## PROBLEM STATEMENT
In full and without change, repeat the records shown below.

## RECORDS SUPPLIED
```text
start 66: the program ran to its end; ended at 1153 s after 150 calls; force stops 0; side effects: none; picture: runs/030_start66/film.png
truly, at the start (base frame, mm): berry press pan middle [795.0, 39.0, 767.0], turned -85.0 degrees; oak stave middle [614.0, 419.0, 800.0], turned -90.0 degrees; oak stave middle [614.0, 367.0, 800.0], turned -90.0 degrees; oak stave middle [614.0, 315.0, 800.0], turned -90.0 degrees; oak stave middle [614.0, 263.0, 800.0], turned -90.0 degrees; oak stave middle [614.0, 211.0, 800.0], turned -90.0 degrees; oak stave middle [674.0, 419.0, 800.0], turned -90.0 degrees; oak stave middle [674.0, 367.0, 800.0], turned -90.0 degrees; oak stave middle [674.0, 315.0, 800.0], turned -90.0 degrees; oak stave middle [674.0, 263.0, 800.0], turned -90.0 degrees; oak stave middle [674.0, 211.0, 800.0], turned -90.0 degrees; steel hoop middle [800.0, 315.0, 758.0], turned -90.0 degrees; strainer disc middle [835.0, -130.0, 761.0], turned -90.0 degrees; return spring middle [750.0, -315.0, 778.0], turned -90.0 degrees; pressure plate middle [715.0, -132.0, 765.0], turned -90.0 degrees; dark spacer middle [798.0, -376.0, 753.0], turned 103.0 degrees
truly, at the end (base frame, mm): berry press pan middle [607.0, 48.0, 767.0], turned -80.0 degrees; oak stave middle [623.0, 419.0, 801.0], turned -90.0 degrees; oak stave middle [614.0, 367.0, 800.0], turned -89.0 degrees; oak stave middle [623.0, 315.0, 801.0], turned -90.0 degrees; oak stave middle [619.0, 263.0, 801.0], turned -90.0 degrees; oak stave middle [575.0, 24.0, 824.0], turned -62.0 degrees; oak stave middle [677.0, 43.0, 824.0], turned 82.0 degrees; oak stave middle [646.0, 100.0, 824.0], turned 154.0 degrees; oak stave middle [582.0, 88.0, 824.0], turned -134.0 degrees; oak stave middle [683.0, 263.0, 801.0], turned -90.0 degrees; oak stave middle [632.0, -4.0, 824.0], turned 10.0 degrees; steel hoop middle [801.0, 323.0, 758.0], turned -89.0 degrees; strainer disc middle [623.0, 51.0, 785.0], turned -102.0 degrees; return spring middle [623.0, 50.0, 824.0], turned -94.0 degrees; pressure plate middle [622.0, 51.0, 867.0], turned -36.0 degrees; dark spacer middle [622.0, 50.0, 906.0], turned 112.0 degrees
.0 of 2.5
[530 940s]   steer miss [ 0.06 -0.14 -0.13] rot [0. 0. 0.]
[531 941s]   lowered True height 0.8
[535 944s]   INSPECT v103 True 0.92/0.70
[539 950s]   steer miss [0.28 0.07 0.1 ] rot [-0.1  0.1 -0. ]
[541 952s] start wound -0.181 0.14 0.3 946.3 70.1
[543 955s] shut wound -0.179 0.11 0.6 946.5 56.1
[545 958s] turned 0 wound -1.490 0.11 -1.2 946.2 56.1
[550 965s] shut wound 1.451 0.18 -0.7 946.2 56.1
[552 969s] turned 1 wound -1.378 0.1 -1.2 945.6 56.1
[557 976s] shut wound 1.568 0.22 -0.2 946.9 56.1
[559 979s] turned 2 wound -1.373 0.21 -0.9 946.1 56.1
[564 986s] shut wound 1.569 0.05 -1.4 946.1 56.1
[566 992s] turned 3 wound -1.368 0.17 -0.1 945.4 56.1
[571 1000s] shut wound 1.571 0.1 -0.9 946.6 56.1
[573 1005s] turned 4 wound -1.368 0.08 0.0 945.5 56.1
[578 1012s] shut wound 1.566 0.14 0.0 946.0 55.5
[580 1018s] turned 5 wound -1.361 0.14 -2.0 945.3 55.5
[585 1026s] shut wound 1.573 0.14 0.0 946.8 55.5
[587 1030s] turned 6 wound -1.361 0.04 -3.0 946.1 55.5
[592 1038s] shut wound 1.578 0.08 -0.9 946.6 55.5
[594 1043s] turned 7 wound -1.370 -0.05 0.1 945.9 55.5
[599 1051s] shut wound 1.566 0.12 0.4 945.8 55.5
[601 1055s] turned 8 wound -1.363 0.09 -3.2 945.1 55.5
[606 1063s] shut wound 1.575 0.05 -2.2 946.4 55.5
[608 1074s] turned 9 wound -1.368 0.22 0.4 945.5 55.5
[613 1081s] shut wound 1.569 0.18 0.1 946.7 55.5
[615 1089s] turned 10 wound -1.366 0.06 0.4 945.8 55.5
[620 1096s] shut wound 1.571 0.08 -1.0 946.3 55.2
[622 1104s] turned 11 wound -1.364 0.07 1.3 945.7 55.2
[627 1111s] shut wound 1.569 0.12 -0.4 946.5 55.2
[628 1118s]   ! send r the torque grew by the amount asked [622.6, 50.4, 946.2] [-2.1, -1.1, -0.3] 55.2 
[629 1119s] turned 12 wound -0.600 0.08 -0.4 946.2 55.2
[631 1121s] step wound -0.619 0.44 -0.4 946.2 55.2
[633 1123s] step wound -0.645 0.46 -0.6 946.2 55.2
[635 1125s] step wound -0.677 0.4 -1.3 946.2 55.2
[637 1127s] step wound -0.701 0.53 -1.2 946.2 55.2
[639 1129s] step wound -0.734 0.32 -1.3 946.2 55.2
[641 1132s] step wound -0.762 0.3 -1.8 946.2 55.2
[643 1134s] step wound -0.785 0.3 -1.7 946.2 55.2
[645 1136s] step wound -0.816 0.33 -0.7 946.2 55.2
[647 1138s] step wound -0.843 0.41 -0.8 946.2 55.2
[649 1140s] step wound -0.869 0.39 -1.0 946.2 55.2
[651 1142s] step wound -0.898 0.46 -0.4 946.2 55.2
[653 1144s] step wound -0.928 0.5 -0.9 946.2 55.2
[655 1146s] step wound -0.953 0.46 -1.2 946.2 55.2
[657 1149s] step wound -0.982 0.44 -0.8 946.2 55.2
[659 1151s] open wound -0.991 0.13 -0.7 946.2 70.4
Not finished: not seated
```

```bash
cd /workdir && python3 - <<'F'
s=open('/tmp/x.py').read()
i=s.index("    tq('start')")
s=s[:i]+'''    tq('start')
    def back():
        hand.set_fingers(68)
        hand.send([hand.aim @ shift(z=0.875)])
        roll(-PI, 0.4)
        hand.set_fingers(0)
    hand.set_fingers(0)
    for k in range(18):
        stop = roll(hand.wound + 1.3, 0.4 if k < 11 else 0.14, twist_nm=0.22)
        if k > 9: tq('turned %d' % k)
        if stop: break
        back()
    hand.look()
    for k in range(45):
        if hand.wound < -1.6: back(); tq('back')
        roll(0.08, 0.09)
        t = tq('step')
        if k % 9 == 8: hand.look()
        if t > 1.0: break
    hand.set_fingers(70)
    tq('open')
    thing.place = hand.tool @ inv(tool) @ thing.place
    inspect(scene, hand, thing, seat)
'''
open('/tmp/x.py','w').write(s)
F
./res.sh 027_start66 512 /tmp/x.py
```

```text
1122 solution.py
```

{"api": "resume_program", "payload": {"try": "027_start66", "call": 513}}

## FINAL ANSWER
```text
start 66: the program ran to its end; ended at 1153 s after 150 calls; force stops 0; side effects: none; picture: runs/030_start66/film.png
truly, at the start (base frame, mm): berry press pan middle [795.0, 39.0, 767.0], turned -85.0 degrees; oak stave middle [614.0, 419.0, 800.0], turned -90.0 degrees; oak stave middle [614.0, 367.0, 800.0], turned -90.0 degrees; oak stave middle [614.0, 315.0, 800.0], turned -90.0 degrees; oak stave middle [614.0, 263.0, 800.0], turned -90.0 degrees; oak stave middle [614.0, 211.0, 800.0], turned -90.0 degrees; oak stave middle [674.0, 419.0, 800.0], turned -90.0 degrees; oak stave middle [674.0, 367.0, 800.0], turned -90.0 degrees; oak stave middle [674.0, 315.0, 800.0], turned -90.0 degrees; oak stave middle [674.0, 263.0, 800.0], turned -90.0 degrees; oak stave middle [674.0, 211.0, 800.0], turned -90.0 degrees; steel hoop middle [800.0, 315.0, 758.0], turned -90.0 degrees; strainer disc middle [835.0, -130.0, 761.0], turned -90.0 degrees; return spring middle [750.0, -315.0, 778.0], turned -90.0 degrees; pressure plate middle [715.0, -132.0, 765.0], turned -90.0 degrees; dark spacer middle [798.0, -376.0, 753.0], turned 103.0 degrees
truly, at the end (base frame, mm): berry press pan middle [607.0, 48.0, 767.0], turned -80.0 degrees; oak stave middle [623.0, 419.0, 801.0], turned -90.0 degrees; oak stave middle [614.0, 367.0, 800.0], turned -89.0 degrees; oak stave middle [623.0, 315.0, 801.0], turned -90.0 degrees; oak stave middle [619.0, 263.0, 801.0], turned -90.0 degrees; oak stave middle [575.0, 24.0, 824.0], turned -62.0 degrees; oak stave middle [677.0, 43.0, 824.0], turned 82.0 degrees; oak stave middle [646.0, 100.0, 824.0], turned 154.0 degrees; oak stave middle [582.0, 88.0, 824.0], turned -134.0 degrees; oak stave middle [683.0, 263.0, 801.0], turned -90.0 degrees; oak stave middle [632.0, -4.0, 824.0], turned 10.0 degrees; steel hoop middle [801.0, 323.0, 758.0], turned -89.0 degrees; strainer disc middle [623.0, 51.0, 785.0], turned -102.0 degrees; return spring middle [623.0, 50.0, 824.0], turned -94.0 degrees; pressure plate middle [622.0, 51.0, 867.0], turned -36.0 degrees; dark spacer middle [622.0, 50.0, 906.0], turned 112.0 degrees
.0 of 2.5
[530 940s]   steer miss [ 0.06 -0.14 -0.13] rot [0. 0. 0.]
[531 941s]   lowered True height 0.8
[535 944s]   INSPECT v103 True 0.92/0.70
[539 950s]   steer miss [0.28 0.07 0.1 ] rot [-0.1  0.1 -0. ]
[541 952s] start wound -0.181 0.14 0.3 946.3 70.1
[543 955s] shut wound -0.179 0.11 0.6 946.5 56.1
[545 958s] turned 0 wound -1.490 0.11 -1.2 946.2 56.1
[550 965s] shut wound 1.451 0.18 -0.7 946.2 56.1
[552 969s] turned 1 wound -1.378 0.1 -1.2 945.6 56.1
[557 976s] shut wound 1.568 0.22 -0.2 946.9 56.1
[559 979s] turned 2 wound -1.373 0.21 -0.9 946.1 56.1
[564 986s] shut wound 1.569 0.05 -1.4 946.1 56.1
[566 992s] turned 3 wound -1.368 0.17 -0.1 945.4 56.1
[571 1000s] shut wound 1.571 0.1 -0.9 946.6 56.1
[573 1005s] turned 4 wound -1.368 0.08 0.0 945.5 56.1
[578 1012s] shut wound 1.566 0.14 0.0 946.0 55.5
[580 1018s] turned 5 wound -1.361 0.14 -2.0 945.3 55.5
[585 1026s] shut wound 1.573 0.14 0.0 946.8 55.5
[587 1030s] turned 6 wound -1.361 0.04 -3.0 946.1 55.5
[592 1038s] shut wound 1.578 0.08 -0.9 946.6 55.5
[594 1043s] turned 7 wound -1.370 -0.05 0.1 945.9 55.5
[599 1051s] shut wound 1.566 0.12 0.4 945.8 55.5
[601 1055s] turned 8 wound -1.363 0.09 -3.2 945.1 55.5
[606 1063s] shut wound 1.575 0.05 -2.2 946.4 55.5
[608 1074s] turned 9 wound -1.368 0.22 0.4 945.5 55.5
[613 1081s] shut wound 1.569 0.18 0.1 946.7 55.5
[615 1089s] turned 10 wound -1.366 0.06 0.4 945.8 55.5
[620 1096s] shut wound 1.571 0.08 -1.0 946.3 55.2
[622 1104s] turned 11 wound -1.364 0.07 1.3 945.7 55.2
[627 1111s] shut wound 1.569 0.12 -0.4 946.5 55.2
[628 1118s]   ! send r the torque grew by the amount asked [622.6, 50.4, 946.2] [-2.1, -1.1, -0.3] 55.2 
[629 1119s] turned 12 wound -0.600 0.08 -0.4 946.2 55.2
[631 1121s] step wound -0.619 0.44 -0.4 946.2 55.2
[633 1123s] step wound -0.645 0.46 -0.6 946.2 55.2
[635 1125s] step wound -0.677 0.4 -1.3 946.2 55.2
[637 1127s] step wound -0.701 0.53 -1.2 946.2 55.2
[639 1129s] step wound -0.734 0.32 -1.3 946.2 55.2
[641 1132s] step wound -0.762 0.3 -1.8 946.2 55.2
[643 1134s] step wound -0.785 0.3 -1.7 946.2 55.2
[645 1136s] step wound -0.816 0.33 -0.7 946.2 55.2
[647 1138s] step wound -0.843 0.41 -0.8 946.2 55.2
[649 1140s] step wound -0.869 0.39 -1.0 946.2 55.2
[651 1142s] step wound -0.898 0.46 -0.4 946.2 55.2
[653 1144s] step wound -0.928 0.5 -0.9 946.2 55.2
[655 1146s] step wound -0.953 0.46 -1.2 946.2 55.2
[657 1149s] step wound -0.982 0.44 -0.8 946.2 55.2
[659 1151s] open wound -0.991 0.13 -0.7 946.2 70.4
Not finished: not seated
```

```bash
cd /workdir && python3 - <<'F'
s=open('/tmp/x.py').read()
i=s.index("    tq('start')")
s=s[:i]+'''    tq('start')
    def back():
        hand.set_fingers(68)
        hand.send([hand.aim @ shift(z=0.875)])
        roll(-PI, 0.4)
        hand.set_fingers(0)
    hand.set_fingers(0)
    for k in range(18):
        stop = roll(hand.wound + 1.3, 0.4 if k < 11 else 0.14, twist_nm=0.22)
        if k > 9: tq('turned %d' % k)
        if stop: break
        back()
    hand.look()
    for k in range(45):
        if hand.wound < -1.6: back(); tq('back')
        roll(0.08, 0.09)
        t = tq('step')
        if k % 9 == 8: hand.look()
        if t > 1.0: break
    hand.set_fingers(70)
    tq('open')
    thing.place = hand.tool @ inv(tool) @ thing.place
    inspect(scene, hand, thing, seat)
'''
open('/tmp/x.py','w').write(s)
F
./res.sh 027_start66 512 /tmp/x.py
```

```text
1122 solution.py
```

{"api": "resume_program", "payload": {"try": "027_start66", "call": 513}}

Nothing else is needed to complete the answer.